Adaptations and other appearances

Dr. Who films

There are two Dr. Who [sic] feature films: Dr. Who and the Daleks, released in 1965 and Daleks' Invasion Earth 2150 A.D. in 1966. Both are retellings of existing television stories (specifically, the first two Dalek serials, The Daleks and The Dalek Invasion of Earth respectively) with a larger budget and alterations to the series concept.

In these films, Peter Cushing plays a human scientist[151] named "Dr. Who", who travels with his granddaughter and niece and other companions in a time machine he has invented. The Cushing version of the character reappears in both comic strips and a short story, the latter attempting to reconcile the film continuity with that of the series.

In addition, several planned films were proposed, including a sequel, The Chase, loosely based on the original series story, for the Cushing Doctor, plus many attempted television movie and big screen productions to revive the original Doctor Who, after the original series was cancelled.

Paul McGann starred in the only television film as the eighth incarnation of the Doctor. After the film, he continued the role in audio books and was confirmed as the eighth incarnation through flashback footage and a mini episode in the 2005 revival, effectively linking the two series and the television movie.

In 2011, David Yates announced that he had started work with the BBC on a Doctor Who film, a project that would take three or more years to complete. Yates indicated that the film would take a different approach to Doctor Who,[152] although the current Doctor Who showrunner Steven Moffat stated later that any such film would not be a reboot of the series and a film should be made by the BBC team and star the current TV Doctor.[153][154]

Spin-offs

Doctor Who has appeared on stage numerous times. In the early 1970s, Trevor Martin played the role in Doctor Who and the Daleks in the Seven Keys to Doomsday. In the late 1980s, Jon Pertwee and Colin Baker both played the Doctor at different times during the run of a play titled Doctor Who – The Ultimate Adventure. For two performances, while Pertwee was ill, David Banks (better known for playing Cybermen) played the Doctor. Other original plays have been staged as amateur productions, with other actors playing the Doctor, while Terry Nation wrote The Curse of the Daleks, a stage play mounted in the late 1960s, but without the Doctor.

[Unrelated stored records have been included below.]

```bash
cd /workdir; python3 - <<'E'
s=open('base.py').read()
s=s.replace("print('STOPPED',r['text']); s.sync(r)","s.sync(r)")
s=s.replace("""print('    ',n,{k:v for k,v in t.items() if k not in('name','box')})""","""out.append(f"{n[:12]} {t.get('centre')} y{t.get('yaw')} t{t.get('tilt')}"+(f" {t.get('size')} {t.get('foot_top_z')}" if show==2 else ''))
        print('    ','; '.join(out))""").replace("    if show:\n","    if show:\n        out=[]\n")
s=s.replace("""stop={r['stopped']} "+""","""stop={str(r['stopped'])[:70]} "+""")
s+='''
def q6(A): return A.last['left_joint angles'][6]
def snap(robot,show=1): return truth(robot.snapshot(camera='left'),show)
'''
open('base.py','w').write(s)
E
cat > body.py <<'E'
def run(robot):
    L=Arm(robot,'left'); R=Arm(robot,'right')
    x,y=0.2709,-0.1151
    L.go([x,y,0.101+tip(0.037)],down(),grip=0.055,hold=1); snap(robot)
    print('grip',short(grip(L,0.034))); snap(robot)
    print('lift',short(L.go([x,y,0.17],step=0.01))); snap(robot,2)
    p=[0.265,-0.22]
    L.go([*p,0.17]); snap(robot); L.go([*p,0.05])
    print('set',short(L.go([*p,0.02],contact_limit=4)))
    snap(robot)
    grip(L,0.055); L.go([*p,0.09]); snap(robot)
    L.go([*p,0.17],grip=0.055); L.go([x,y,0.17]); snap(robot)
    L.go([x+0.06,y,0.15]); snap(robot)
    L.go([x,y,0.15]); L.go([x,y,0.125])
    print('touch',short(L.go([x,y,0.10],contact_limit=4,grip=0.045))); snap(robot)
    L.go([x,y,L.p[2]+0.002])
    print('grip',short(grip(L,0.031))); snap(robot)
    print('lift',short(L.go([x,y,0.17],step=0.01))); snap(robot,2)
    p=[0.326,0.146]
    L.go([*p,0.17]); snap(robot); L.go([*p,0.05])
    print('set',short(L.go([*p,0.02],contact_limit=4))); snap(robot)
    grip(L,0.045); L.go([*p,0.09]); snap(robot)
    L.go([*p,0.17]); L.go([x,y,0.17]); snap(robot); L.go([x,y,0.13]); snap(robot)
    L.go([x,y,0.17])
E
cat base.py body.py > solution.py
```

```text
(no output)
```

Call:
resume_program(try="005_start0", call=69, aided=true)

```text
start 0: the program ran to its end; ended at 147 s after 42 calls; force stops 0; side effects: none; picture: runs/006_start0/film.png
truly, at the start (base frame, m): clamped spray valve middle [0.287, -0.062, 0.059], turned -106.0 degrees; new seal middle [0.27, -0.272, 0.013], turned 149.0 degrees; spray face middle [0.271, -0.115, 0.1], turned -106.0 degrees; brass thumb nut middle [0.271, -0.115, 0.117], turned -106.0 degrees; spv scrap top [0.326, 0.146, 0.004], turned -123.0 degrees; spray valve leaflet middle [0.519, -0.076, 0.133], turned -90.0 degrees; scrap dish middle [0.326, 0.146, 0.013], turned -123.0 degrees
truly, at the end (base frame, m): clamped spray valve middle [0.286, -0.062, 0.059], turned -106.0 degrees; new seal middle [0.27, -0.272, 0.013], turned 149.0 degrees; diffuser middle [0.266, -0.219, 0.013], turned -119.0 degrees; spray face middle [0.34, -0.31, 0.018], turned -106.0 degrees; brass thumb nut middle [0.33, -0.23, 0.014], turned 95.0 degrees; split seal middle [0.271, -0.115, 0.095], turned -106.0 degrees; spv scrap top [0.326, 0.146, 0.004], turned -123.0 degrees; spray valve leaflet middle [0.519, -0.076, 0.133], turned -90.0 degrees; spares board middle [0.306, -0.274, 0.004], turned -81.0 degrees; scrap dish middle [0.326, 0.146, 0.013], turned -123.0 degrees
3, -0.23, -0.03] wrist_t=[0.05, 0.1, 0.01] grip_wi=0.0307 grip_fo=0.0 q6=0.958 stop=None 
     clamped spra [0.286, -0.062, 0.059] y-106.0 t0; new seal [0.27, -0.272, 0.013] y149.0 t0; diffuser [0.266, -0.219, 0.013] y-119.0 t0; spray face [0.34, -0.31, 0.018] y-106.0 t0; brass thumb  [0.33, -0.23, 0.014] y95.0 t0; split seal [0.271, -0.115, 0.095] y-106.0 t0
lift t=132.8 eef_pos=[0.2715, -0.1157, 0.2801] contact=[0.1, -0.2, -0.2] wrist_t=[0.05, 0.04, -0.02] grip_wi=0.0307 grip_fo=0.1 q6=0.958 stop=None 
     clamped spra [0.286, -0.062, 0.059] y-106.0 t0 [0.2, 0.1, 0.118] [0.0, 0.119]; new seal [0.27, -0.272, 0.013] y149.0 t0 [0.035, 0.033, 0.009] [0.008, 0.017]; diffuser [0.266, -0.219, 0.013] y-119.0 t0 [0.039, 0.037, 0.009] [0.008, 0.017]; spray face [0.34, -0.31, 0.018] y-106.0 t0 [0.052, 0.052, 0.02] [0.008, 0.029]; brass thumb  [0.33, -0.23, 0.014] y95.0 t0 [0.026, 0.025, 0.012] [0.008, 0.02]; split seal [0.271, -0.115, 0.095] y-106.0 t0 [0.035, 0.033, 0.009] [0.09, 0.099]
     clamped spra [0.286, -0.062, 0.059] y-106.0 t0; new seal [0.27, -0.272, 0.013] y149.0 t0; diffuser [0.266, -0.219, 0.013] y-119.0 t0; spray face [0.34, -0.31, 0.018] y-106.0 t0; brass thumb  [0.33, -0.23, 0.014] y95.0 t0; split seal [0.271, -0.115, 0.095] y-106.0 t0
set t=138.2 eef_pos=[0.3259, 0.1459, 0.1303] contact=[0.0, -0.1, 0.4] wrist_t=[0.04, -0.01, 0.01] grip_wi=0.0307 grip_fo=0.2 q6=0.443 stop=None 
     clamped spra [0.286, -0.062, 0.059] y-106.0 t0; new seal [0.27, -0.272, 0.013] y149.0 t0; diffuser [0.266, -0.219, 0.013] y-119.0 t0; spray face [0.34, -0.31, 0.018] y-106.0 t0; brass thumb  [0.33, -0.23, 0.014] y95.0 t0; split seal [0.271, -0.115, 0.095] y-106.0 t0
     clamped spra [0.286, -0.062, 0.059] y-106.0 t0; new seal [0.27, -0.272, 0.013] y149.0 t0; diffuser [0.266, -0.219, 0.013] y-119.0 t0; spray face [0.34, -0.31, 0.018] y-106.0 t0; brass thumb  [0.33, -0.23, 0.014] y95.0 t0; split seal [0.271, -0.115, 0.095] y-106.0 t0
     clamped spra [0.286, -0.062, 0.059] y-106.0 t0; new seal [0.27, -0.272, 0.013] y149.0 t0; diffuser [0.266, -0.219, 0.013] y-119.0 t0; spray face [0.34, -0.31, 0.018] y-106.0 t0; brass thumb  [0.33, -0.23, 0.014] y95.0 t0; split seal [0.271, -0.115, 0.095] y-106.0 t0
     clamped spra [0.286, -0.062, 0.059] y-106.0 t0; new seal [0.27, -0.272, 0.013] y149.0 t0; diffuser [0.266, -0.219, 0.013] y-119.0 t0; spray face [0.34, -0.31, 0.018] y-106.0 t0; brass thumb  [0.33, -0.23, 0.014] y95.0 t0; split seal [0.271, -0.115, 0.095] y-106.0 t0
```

A pilot episode ("A Girl's Best Friend") for a potential spinoff series, K-9 and Company, was aired in 1981 with Elisabeth Sladen reprising her role as companion Sarah Jane Smith and John Leeson as the voice of K9, but was not picked up as a regular series.

Concept art for an animated Doctor Who series was produced by animation company Nelvana in the 1980s, but the series was not produced.[155]

Following the success of the 2005 series produced by Russell T Davies, the BBC commissioned Davies to produce a 13-part spin-off series titled Torchwood (an anagram of "Doctor Who"), set in modern-day Cardiff and investigating alien activities and crime. The series debuted on BBC Three on 22 October 2006.[156] John Barrowman reprised his role of Jack Harkness from the 2005 series of Doctor Who.[157] Two other actresses who appeared in Doctor Who also star in the series; Eve Myles as Gwen Cooper, who also played the similarly named servant girl Gwyneth in the 2005 Doctor Who episode "The Unquiet Dead",[158] and Naoko Mori who reprised her role as Toshiko Sato first seen in "Aliens of London". A second series of Torchwood aired in 2008; for three episodes, the cast was joined by Freema Agyeman reprising her Doctor Who role of Martha Jones. A third series was broadcast from 6 to 10 July 2009, and consisted of a single five-part story called Children of Earth which was set largely in London. A fourth series, Torchwood: Miracle Day jointly produced by BBC Wales, BBC Worldwide and the American entertainment company Starz debuted in 2011. The series was predominantly set in the United States, though Wales remained part of the show's setting.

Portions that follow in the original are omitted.